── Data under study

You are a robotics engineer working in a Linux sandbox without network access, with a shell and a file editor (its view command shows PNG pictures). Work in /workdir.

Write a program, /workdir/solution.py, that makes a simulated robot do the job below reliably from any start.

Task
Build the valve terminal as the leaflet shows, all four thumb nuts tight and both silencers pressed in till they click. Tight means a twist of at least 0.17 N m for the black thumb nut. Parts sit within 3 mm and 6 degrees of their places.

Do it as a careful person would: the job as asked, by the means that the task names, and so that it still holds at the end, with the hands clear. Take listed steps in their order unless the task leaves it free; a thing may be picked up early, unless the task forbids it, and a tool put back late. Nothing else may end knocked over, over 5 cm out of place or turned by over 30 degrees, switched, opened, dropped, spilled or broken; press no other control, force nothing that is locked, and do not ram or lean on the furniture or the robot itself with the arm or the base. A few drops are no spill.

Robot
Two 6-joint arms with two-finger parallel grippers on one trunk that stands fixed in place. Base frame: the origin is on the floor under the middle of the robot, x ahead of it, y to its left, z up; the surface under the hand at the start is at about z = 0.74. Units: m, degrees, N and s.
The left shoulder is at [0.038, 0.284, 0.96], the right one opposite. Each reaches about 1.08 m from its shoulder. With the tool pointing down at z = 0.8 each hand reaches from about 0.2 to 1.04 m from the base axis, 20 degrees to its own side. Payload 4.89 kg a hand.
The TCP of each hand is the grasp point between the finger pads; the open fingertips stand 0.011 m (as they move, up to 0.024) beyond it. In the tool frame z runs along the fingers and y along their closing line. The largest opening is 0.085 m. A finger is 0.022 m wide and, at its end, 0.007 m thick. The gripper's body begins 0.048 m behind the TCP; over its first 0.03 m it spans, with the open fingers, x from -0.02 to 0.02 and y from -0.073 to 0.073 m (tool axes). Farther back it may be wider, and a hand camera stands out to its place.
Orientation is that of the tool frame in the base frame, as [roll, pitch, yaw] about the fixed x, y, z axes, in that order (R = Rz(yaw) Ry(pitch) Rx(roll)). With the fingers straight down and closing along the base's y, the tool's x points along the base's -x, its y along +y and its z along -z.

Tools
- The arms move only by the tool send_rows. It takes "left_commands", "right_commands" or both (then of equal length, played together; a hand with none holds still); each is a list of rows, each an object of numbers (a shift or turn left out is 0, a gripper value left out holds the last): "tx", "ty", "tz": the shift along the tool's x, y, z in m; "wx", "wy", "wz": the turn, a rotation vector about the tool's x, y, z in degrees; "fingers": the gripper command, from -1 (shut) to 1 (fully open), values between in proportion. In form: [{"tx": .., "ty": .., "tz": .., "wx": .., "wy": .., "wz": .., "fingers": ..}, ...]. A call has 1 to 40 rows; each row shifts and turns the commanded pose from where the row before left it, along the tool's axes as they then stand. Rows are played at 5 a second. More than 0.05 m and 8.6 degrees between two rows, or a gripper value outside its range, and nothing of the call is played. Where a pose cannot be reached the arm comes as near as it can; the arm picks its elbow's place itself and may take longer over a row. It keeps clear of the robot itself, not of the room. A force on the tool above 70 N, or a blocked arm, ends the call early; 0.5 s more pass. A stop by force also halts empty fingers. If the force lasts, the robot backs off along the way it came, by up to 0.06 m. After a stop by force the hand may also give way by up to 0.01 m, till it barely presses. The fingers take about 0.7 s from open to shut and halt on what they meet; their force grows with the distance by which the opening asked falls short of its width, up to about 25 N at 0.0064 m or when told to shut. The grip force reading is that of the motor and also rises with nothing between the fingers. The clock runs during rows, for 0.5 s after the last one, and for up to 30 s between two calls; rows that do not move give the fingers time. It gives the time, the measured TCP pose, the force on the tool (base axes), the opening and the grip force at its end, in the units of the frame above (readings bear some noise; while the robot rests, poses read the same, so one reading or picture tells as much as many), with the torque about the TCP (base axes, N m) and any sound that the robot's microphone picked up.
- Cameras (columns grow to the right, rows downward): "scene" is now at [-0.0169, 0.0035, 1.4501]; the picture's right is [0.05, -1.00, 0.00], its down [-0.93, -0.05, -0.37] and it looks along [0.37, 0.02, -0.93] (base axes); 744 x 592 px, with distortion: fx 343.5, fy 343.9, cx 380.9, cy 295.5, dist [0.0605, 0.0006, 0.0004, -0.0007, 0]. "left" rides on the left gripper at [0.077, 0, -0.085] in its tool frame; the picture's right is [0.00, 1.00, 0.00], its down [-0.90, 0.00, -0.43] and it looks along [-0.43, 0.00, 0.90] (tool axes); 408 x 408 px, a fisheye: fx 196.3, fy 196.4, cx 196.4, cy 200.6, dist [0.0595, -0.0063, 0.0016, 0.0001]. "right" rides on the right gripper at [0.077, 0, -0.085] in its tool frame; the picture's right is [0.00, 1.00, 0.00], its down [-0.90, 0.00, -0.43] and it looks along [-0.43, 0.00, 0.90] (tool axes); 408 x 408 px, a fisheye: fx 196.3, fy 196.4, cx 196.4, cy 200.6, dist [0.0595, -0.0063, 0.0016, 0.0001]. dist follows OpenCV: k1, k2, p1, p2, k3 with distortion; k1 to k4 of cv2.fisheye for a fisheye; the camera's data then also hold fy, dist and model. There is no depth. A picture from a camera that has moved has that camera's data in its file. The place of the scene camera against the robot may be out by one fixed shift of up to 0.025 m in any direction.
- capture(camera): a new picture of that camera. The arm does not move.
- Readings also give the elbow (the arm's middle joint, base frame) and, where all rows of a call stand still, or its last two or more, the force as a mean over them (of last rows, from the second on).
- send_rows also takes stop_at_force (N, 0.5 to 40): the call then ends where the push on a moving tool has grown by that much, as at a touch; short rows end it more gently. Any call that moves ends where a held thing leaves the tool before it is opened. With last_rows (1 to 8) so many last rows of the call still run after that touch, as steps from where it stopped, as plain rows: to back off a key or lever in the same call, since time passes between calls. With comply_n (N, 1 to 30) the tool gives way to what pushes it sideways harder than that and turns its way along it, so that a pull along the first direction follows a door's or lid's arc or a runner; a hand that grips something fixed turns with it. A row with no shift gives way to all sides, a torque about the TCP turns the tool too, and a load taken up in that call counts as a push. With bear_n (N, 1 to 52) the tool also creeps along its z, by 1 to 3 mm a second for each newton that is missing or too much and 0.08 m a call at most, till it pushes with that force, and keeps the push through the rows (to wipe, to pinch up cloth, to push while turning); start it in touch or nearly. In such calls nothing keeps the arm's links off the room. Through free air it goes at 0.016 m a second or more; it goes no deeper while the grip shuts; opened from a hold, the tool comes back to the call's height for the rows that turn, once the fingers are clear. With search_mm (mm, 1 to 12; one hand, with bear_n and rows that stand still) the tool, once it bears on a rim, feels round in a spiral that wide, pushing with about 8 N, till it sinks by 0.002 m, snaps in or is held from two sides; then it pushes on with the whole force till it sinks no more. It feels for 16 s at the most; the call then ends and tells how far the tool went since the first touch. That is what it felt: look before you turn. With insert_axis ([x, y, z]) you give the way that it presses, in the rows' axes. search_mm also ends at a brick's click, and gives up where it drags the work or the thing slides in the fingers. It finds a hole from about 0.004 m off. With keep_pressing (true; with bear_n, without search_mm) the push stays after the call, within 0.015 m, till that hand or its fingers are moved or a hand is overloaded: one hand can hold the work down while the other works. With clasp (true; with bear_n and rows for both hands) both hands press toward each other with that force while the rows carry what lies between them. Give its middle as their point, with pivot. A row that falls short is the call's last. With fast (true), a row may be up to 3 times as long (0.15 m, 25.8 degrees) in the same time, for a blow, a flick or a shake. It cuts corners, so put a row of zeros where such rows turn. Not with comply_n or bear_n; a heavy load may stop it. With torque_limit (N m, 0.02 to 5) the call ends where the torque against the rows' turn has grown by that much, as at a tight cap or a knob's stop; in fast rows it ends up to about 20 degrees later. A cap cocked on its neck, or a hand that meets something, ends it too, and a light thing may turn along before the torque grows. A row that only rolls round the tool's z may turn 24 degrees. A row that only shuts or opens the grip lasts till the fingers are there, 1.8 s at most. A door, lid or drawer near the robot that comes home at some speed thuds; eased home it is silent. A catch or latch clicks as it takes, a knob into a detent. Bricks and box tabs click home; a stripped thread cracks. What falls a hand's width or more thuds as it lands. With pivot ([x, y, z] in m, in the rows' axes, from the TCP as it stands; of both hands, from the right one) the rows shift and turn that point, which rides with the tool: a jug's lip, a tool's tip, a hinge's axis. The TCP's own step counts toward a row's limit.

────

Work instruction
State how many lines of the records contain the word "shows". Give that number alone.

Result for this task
2